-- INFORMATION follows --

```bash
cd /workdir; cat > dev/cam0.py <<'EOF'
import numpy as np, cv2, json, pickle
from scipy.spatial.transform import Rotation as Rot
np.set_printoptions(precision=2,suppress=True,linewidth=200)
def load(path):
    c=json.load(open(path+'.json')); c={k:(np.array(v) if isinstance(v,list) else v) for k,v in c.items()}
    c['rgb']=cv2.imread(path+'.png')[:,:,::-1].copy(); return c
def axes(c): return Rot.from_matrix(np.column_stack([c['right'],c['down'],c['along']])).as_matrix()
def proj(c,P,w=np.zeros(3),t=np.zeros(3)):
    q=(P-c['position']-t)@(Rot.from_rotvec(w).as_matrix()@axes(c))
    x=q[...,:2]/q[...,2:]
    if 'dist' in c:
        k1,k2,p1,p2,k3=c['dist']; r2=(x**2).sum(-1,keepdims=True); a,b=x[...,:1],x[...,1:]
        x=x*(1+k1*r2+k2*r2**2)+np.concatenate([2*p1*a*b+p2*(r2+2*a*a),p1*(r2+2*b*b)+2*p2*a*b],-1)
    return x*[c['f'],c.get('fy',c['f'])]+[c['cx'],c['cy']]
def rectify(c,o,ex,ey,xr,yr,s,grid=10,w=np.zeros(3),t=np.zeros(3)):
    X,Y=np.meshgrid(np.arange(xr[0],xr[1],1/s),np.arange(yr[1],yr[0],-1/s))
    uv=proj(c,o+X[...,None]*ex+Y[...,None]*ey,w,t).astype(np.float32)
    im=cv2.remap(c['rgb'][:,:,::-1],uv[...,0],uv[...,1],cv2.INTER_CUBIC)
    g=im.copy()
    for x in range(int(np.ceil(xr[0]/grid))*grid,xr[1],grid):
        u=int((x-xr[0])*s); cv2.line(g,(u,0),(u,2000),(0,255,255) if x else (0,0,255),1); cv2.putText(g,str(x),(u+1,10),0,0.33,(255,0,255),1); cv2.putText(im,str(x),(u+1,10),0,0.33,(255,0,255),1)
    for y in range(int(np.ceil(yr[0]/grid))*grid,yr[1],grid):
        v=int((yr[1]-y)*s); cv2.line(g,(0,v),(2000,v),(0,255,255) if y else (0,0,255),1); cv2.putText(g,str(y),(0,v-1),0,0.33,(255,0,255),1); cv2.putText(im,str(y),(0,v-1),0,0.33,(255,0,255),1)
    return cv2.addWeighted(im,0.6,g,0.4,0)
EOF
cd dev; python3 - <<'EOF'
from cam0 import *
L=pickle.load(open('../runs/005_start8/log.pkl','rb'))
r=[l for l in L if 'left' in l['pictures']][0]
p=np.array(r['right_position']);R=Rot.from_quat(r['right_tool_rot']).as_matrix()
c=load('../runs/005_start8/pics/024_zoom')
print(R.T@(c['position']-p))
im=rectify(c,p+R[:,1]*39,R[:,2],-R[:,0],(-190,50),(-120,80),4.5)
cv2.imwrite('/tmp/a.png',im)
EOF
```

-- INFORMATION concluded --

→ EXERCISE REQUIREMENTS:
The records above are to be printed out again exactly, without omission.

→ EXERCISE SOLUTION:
```bash
cd /workdir; cat > dev/cam0.py <<'EOF'
import numpy as np, cv2, json, pickle
from scipy.spatial.transform import Rotation as Rot
np.set_printoptions(precision=2,suppress=True,linewidth=200)
def load(path):
    c=json.load(open(path+'.json')); c={k:(np.array(v) if isinstance(v,list) else v) for k,v in c.items()}
    c['rgb']=cv2.imread(path+'.png')[:,:,::-1].copy(); return c
def axes(c): return Rot.from_matrix(np.column_stack([c['right'],c['down'],c['along']])).as_matrix()
def proj(c,P,w=np.zeros(3),t=np.zeros(3)):
    q=(P-c['position']-t)@(Rot.from_rotvec(w).as_matrix()@axes(c))
    x=q[...,:2]/q[...,2:]
    if 'dist' in c:
        k1,k2,p1,p2,k3=c['dist']; r2=(x**2).sum(-1,keepdims=True); a,b=x[...,:1],x[...,1:]
        x=x*(1+k1*r2+k2*r2**2)+np.concatenate([2*p1*a*b+p2*(r2+2*a*a),p1*(r2+2*b*b)+2*p2*a*b],-1)
    return x*[c['f'],c.get('fy',c['f'])]+[c['cx'],c['cy']]
def rectify(c,o,ex,ey,xr,yr,s,grid=10,w=np.zeros(3),t=np.zeros(3)):
    X,Y=np.meshgrid(np.arange(xr[0],xr[1],1/s),np.arange(yr[1],yr[0],-1/s))
    uv=proj(c,o+X[...,None]*ex+Y[...,None]*ey,w,t).astype(np.float32)
    im=cv2.remap(c['rgb'][:,:,::-1],uv[...,0],uv[...,1],cv2.INTER_CUBIC)
    g=im.copy()
    for x in range(int(np.ceil(xr[0]/grid))*grid,xr[1],grid):
        u=int((x-xr[0])*s); cv2.line(g,(u,0),(u,2000),(0,255,255) if x else (0,0,255),1); cv2.putText(g,str(x),(u+1,10),0,0.33,(255,0,255),1); cv2.putText(im,str(x),(u+1,10),0,0.33,(255,0,255),1)
    for y in range(int(np.ceil(yr[0]/grid))*grid,yr[1],grid):
        v=int((yr[1]-y)*s); cv2.line(g,(0,v),(2000,v),(0,255,255) if y else (0,0,255),1); cv2.putText(g,str(y),(0,v-1),0,0.33,(255,0,255),1); cv2.putText(im,str(y),(0,v-1),0,0.33,(255,0,255),1)
    return cv2.addWeighted(im,0.6,g,0.4,0)
EOF
cd dev; python3 - <<'EOF'
from cam0 import *
L=pickle.load(open('../runs/005_start8/log.pkl','rb'))
r=[l for l in L if 'left' in l['pictures']][0]
p=np.array(r['right_position']);R=Rot.from_quat(r['right_tool_rot']).as_matrix()
c=load('../runs/005_start8/pics/024_zoom')
print(R.T@(c['position']-p))
im=rectify(c,p+R[:,1]*39,R[:,2],-R[:,0],(-190,50),(-120,80),4.5)
cv2.imwrite('/tmp/a.png',im)
EOF
```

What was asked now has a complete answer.